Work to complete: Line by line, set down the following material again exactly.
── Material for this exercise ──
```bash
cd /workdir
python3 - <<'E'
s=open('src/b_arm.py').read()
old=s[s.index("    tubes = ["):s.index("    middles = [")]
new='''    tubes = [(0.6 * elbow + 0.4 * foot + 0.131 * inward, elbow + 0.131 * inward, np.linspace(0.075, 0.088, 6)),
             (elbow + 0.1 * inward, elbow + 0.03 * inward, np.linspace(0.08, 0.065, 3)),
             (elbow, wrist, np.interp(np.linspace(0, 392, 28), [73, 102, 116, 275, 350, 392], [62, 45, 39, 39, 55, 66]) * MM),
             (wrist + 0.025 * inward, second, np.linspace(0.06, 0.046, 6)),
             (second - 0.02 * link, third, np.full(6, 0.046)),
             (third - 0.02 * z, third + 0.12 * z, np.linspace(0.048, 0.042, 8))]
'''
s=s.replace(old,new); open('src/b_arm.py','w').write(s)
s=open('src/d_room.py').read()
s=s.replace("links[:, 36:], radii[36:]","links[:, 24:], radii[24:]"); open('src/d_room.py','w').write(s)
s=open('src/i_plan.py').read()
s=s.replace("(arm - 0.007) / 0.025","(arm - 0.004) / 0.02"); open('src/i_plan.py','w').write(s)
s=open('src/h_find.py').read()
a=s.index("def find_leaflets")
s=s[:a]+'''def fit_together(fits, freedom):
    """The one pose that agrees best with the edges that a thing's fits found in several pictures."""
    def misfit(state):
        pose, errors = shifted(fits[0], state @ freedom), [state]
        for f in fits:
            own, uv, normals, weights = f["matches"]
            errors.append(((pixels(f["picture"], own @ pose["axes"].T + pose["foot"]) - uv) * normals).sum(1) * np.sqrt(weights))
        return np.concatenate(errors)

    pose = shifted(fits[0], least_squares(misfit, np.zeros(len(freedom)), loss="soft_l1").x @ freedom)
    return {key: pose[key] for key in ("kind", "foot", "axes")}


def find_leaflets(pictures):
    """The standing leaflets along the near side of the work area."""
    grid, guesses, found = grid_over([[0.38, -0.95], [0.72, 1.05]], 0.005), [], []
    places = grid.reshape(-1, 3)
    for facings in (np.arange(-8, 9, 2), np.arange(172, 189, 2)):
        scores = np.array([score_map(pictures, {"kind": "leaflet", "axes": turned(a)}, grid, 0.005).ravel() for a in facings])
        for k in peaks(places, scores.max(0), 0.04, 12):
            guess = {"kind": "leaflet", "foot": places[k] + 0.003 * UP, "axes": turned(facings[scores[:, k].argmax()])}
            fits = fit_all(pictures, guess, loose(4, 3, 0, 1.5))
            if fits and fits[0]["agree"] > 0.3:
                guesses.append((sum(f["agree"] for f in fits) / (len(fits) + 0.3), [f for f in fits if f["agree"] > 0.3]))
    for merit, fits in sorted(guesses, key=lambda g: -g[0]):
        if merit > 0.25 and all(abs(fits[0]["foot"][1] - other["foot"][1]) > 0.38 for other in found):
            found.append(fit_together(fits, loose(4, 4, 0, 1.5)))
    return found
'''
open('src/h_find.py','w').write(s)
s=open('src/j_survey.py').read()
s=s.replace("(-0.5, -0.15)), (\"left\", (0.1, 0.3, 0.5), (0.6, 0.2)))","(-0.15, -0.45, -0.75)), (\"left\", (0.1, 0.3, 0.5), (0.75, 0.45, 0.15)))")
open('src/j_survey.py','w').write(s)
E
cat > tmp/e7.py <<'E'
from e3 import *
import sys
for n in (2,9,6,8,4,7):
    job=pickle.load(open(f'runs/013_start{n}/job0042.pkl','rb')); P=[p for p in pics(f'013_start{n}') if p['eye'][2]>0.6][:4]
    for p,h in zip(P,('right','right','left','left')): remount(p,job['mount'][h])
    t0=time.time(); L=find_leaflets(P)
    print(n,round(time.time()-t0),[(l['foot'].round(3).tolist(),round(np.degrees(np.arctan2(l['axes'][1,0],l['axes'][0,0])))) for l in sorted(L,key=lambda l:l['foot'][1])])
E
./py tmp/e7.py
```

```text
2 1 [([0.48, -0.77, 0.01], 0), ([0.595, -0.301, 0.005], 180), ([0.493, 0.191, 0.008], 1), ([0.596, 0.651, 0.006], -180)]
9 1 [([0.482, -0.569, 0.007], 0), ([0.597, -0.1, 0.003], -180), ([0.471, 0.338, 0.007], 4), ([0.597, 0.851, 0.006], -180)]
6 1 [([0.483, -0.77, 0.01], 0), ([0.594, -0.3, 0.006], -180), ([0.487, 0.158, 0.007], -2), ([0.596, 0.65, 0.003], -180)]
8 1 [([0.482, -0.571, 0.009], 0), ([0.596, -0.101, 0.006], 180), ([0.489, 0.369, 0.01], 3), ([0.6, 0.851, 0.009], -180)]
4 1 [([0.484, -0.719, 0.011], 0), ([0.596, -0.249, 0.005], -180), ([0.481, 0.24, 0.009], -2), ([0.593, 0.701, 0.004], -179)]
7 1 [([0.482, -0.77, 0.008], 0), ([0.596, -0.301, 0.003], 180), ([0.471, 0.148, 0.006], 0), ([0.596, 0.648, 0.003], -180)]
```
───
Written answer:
```bash
cd /workdir
python3 - <<'E'
s=open('src/b_arm.py').read()
old=s[s.index("    tubes = ["):s.index("    middles = [")]
new='''    tubes = [(0.6 * elbow + 0.4 * foot + 0.131 * inward, elbow + 0.131 * inward, np.linspace(0.075, 0.088, 6)),
             (elbow + 0.1 * inward, elbow + 0.03 * inward, np.linspace(0.08, 0.065, 3)),
             (elbow, wrist, np.interp(np.linspace(0, 392, 28), [73, 102, 116, 275, 350, 392], [62, 45, 39, 39, 55, 66]) * MM),
             (wrist + 0.025 * inward, second, np.linspace(0.06, 0.046, 6)),
             (second - 0.02 * link, third, np.full(6, 0.046)),
             (third - 0.02 * z, third + 0.12 * z, np.linspace(0.048, 0.042, 8))]
'''
s=s.replace(old,new); open('src/b_arm.py','w').write(s)
s=open('src/d_room.py').read()
s=s.replace("links[:, 36:], radii[36:]","links[:, 24:], radii[24:]"); open('src/d_room.py','w').write(s)
s=open('src/i_plan.py').read()
s=s.replace("(arm - 0.007) / 0.025","(arm - 0.004) / 0.02"); open('src/i_plan.py','w').write(s)
s=open('src/h_find.py').read()
a=s.index("def find_leaflets")
s=s[:a]+'''def fit_together(fits, freedom):
    """The one pose that agrees best with the edges that a thing's fits found in several pictures."""
    def misfit(state):
        pose, errors = shifted(fits[0], state @ freedom), [state]
        for f in fits:
            own, uv, normals, weights = f["matches"]
            errors.append(((pixels(f["picture"], own @ pose["axes"].T + pose["foot"]) - uv) * normals).sum(1) * np.sqrt(weights))
        return np.concatenate(errors)

    pose = shifted(fits[0], least_squares(misfit, np.zeros(len(freedom)), loss="soft_l1").x @ freedom)
    return {key: pose[key] for key in ("kind", "foot", "axes")}


def find_leaflets(pictures):
    """The standing leaflets along the near side of the work area."""
    grid, guesses, found = grid_over([[0.38, -0.95], [0.72, 1.05]], 0.005), [], []
    places = grid.reshape(-1, 3)
    for facings in (np.arange(-8, 9, 2), np.arange(172, 189, 2)):
        scores = np.array([score_map(pictures, {"kind": "leaflet", "axes": turned(a)}, grid, 0.005).ravel() for a in facings])
        for k in peaks(places, scores.max(0), 0.04, 12):
            guess = {"kind": "leaflet", "foot": places[k] + 0.003 * UP, "axes": turned(facings[scores[:, k].argmax()])}
            fits = fit_all(pictures, guess, loose(4, 3, 0, 1.5))
            if fits and fits[0]["agree"] > 0.3:
                guesses.append((sum(f["agree"] for f in fits) / (len(fits) + 0.3), [f for f in fits if f["agree"] > 0.3]))
    for merit, fits in sorted(guesses, key=lambda g: -g[0]):
        if merit > 0.25 and all(abs(fits[0]["foot"][1] - other["foot"][1]) > 0.38 for other in found):
            found.append(fit_together(fits, loose(4, 4, 0, 1.5)))
    return found
'''
open('src/h_find.py','w').write(s)
s=open('src/j_survey.py').read()
s=s.replace("(-0.5, -0.15)), (\"left\", (0.1, 0.3, 0.5), (0.6, 0.2)))","(-0.15, -0.45, -0.75)), (\"left\", (0.1, 0.3, 0.5), (0.75, 0.45, 0.15)))")
open('src/j_survey.py','w').write(s)
E
cat > tmp/e7.py <<'E'
from e3 import *
import sys
for n in (2,9,6,8,4,7):
    job=pickle.load(open(f'runs/013_start{n}/job0042.pkl','rb')); P=[p for p in pics(f'013_start{n}') if p['eye'][2]>0.6][:4]
    for p,h in zip(P,('right','right','left','left')): remount(p,job['mount'][h])
    t0=time.time(); L=find_leaflets(P)
    print(n,round(time.time()-t0),[(l['foot'].round(3).tolist(),round(np.degrees(np.arctan2(l['axes'][1,0],l['axes'][0,0])))) for l in sorted(L,key=lambda l:l['foot'][1])])
E
./py tmp/e7.py
```

```text
2 1 [([0.48, -0.77, 0.01], 0), ([0.595, -0.301, 0.005], 180), ([0.493, 0.191, 0.008], 1), ([0.596, 0.651, 0.006], -180)]
9 1 [([0.482, -0.569, 0.007], 0), ([0.597, -0.1, 0.003], -180), ([0.471, 0.338, 0.007], 4), ([0.597, 0.851, 0.006], -180)]
6 1 [([0.483, -0.77, 0.01], 0), ([0.594, -0.3, 0.006], -180), ([0.487, 0.158, 0.007], -2), ([0.596, 0.65, 0.003], -180)]
8 1 [([0.482, -0.571, 0.009], 0), ([0.596, -0.101, 0.006], 180), ([0.489, 0.369, 0.01], 3), ([0.6, 0.851, 0.009], -180)]
4 1 [([0.484, -0.719, 0.011], 0), ([0.596, -0.249, 0.005], -180), ([0.481, 0.24, 0.009], -2), ([0.593, 0.701, 0.004], -179)]
7 1 [([0.482, -0.77, 0.008], 0), ([0.596, -0.301, 0.003], 180), ([0.471, 0.148, 0.006], 0), ([0.596, 0.648, 0.003], -180)]
```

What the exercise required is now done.